Anton Plate wurde am 4. Januar 1950 in Hildesheim geboren. Mit fünf Jahren erhielt er den ersten Klavierunterricht, ab dem 13. Lebensjahr war er als Organist im Hildesheimer Dom tätig. Nach dem Abitur in Hildesheim studierte er ab 1968 an der Musikhochschule Hannover zunächst das Fach Künstlerisches Lehramt Musik an Gymnasien und schloss dieses Studium 1972 ab. Anschließend studierte er Musiktheorie bei Alfred Koerppen und Komposition bei Heinich Sutermeister und legte 1975 die Erweiterungsprüfung für das Hauptfach Tonsatz und Gehörbildung ab. Zu dieser Zeit war er bereits seit mehreren Jahren als Komponist tätig. Als solcher war er im Jahr 1976 Stipendiat in der Villa Massimo, im Jahr 1979 erhielt er das Niedersächsische Künstlerstipendium.

„Anton Plate ist immer das gewesen, was er bis zu seinem Lebensende war: Komponist. Einer also, der Musik erfindet. Einer von denen, ohne die unser ganzes Bemühen, unser Dasein als Musiker überflüssig und tatsächlich sinnlos wäre“, so brachte es Martin Brauß, Professor für Oper/Dirigieren an der HMTMH, bei der Trauerfeier für Plate auf den Punkt. „Komponieren bedeutete für ihn, eine eigene musikalische Welt mit seinen Tönen neu zu schaffen aus Freude am musikalischen Nachdenken und Erfinden. Diese seine Welt aber war immer eine Gegen-Welt, weil er ein tiefes, manchmal verzweifeltes Ungenügen an dieser unserer heillos normalen Welt empfand.“ Mit „geradezu brachialer Standhaftigkeit“ habe Plate sich einem Kulturbetrieb verweigert, der „künstliche Karrieren fabriziert und Scheinriesen erschafft.“ Er sei misstrauisch gewesen „gegen den Glanz der Blender, den schnellen Erfolg der Schwätzer. Aber er liebte das Licht und das unverbrauchte Wort und den selbstgedachten Gedanken.“

Zu Plates Werken zählt u. a. die 1983 entstandene Oper "Lisabetta und Lorenzo", die von Jean Soubeyran inszeniert wurde, der auch am Libretto mitgearbeitetet hatte. Zwischen 1999 und 2003 schrieb Plate im Auftrag von Ingo Metzmacher und dem Philharmonischen Staatsorchester Hamburg die Orchesterwerke "You Must Finish Your Journey Alone", "Passing", "Leaving", "At The River" und "Abschied" für die Reihe "Who Is Afraid Of 20th Century Music?" Noch in diesem Jahr gab es zwei Uraufführungen von Plates Werken unter der Leitung von Metzmacher: Im Januar spielte die NDR Radiophilharmonie erstmals die sechsätzige Sinfonie "Líberation" für Sopran und Orchester, im April folgte das Orchesterwerk "Casino" mit dem Deutschen Sinfonie-Orchester Berlin.
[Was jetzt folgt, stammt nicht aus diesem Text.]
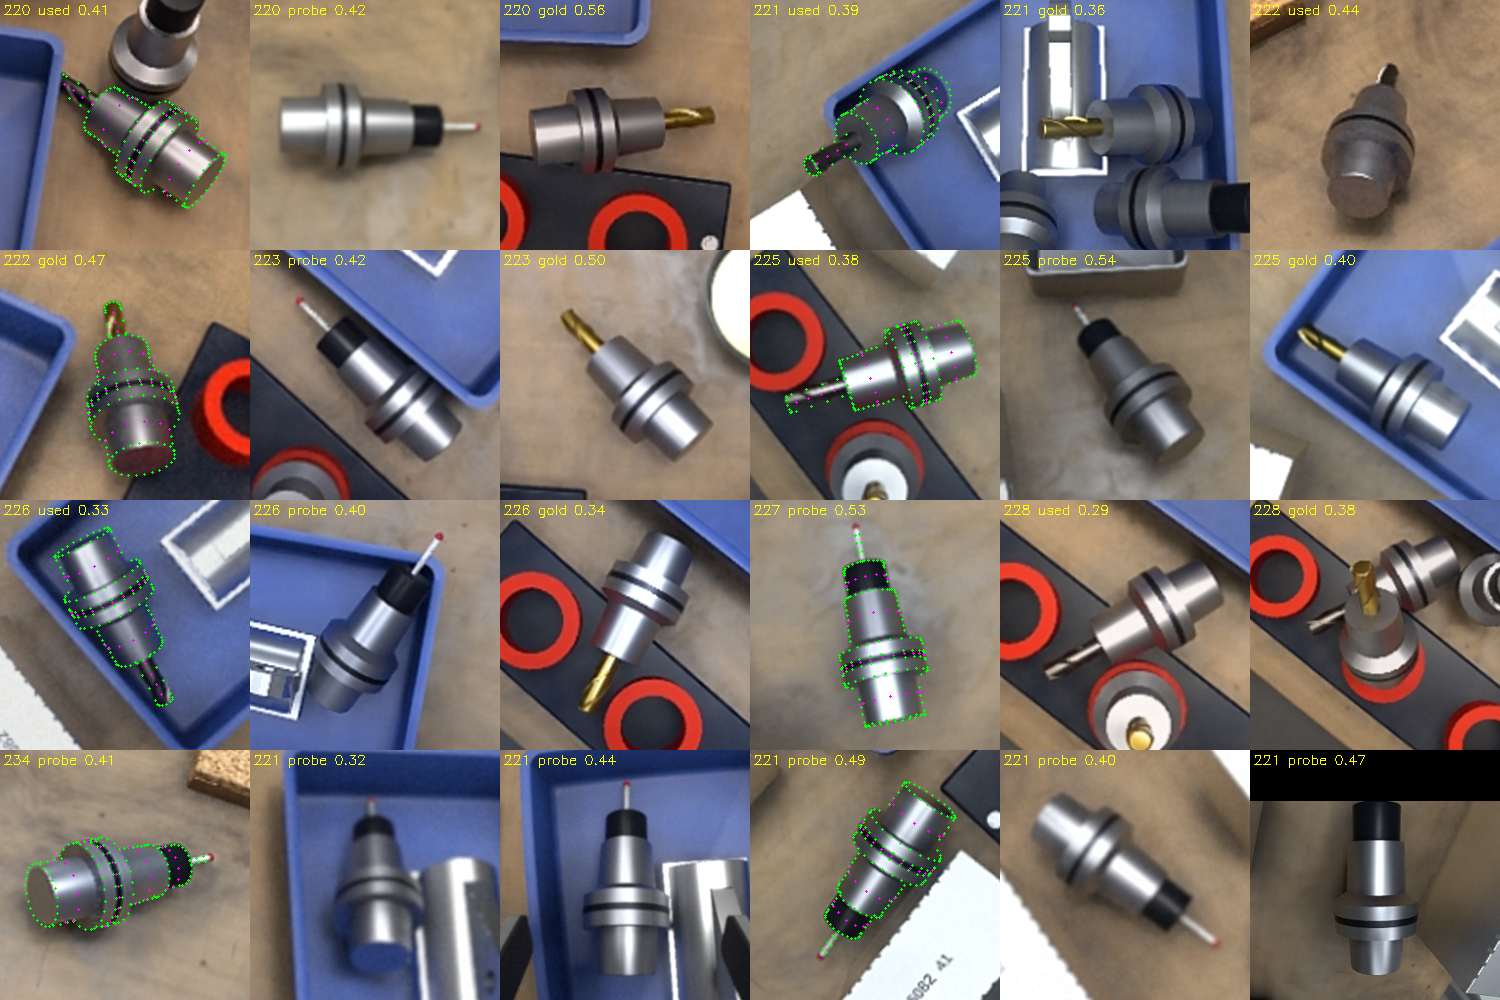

„Im Komponieren“, so hatte es Anton Plate im Jahr 1991 selbst in einem Lebenslauf geschrieben, habe er spätestens seit 1970 seine „wichtigste Tätigkeit“ gesehen und „wesentlich daraus“ auch seine „Profession als Lehrer“ abgeleitet. Am 1. Dezember 1973 erhielt Plate einen Lehrauftrag für Generalbass, Partitur und Improvisation an der heutigen HMTMH, die kurz zuvor in den Neubau am heutigen Neuen Haus gewechselt war, um in eine neue Zeit aufzubrechen. Ab 1975 arbeitete er als hauptberufliche Lehrkraft in diesem Bereich und wurde mit Wirkung vom 22. November 1982 als C2-Professur für das künstlerische Fach Tonsatz und Gehörbildung übernommen. Im September erhielt er eine C3-Professur. Über viele Jahre engagierte er sich im Senat der Hochschule.
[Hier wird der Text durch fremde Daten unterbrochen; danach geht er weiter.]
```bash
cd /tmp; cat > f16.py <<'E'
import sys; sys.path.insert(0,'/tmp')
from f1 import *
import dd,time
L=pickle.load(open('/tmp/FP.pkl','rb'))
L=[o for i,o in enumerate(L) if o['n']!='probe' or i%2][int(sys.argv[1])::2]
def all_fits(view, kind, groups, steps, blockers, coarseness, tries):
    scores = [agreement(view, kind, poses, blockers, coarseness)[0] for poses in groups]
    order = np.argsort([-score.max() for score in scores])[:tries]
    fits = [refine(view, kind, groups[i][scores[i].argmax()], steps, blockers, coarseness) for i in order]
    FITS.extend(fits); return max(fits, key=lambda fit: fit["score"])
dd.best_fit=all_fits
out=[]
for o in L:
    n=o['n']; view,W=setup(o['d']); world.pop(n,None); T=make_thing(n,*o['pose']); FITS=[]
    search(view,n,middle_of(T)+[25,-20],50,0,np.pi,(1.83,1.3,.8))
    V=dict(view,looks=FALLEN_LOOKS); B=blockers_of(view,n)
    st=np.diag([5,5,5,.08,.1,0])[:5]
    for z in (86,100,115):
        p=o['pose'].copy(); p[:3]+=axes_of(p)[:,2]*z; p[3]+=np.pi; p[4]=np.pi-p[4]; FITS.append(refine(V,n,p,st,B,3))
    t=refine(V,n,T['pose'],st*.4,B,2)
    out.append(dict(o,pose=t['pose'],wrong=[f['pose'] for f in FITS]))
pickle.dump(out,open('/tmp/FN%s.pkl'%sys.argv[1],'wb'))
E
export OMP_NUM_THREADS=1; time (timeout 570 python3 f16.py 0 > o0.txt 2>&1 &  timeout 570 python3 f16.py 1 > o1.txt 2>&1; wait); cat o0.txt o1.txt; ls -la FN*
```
„Sein Denken und mithin sein ganzes Dasein und Wirken als Hochschullehrer war auf eine unvergleichliche Weise eigenständig“, erinnert sich Martin Brauß: „Sie bezog ihre charakteristische Kraft aus drei – unterschiedlich gewichteten – geistig und politisch extrem dynamischen Bewegungen: dem alten deutschen Humanismusideal, der wilden, glückssuchenden amerikanischen Freiheitsutopie und dem neuen deutschen 68er-Widerstand gegen das verlogene Verschweigen, Verbrämen und Vergessen.“

Ende Juli 2010 wurde Anton Plate aus gesundheitlichen Gründen in den vorzeitigen Ruhestand versetzt. Ihm zu Ehren fand im April 2013 ein Abschiedskonzert im Richard Jakoby Saal statt: Das Junge Sinfonieorchester Hannover, dessen Dirigent er von 1973 bis 1998 gewesen war, spielte neben anderen Werken auch Plates Ouvertüre „AHAB“.

Anton Plate war für mehrere Studierendengenerationen ein inspirierender und wegweisender Lehrer und eine über Jahrzehnte hinweg prägende Persönlichkeit unserer Hochschule. Er starb am 8. September im Alter von 73 Jahren in Braunschweig. Wir werden seiner dankbar gedenken.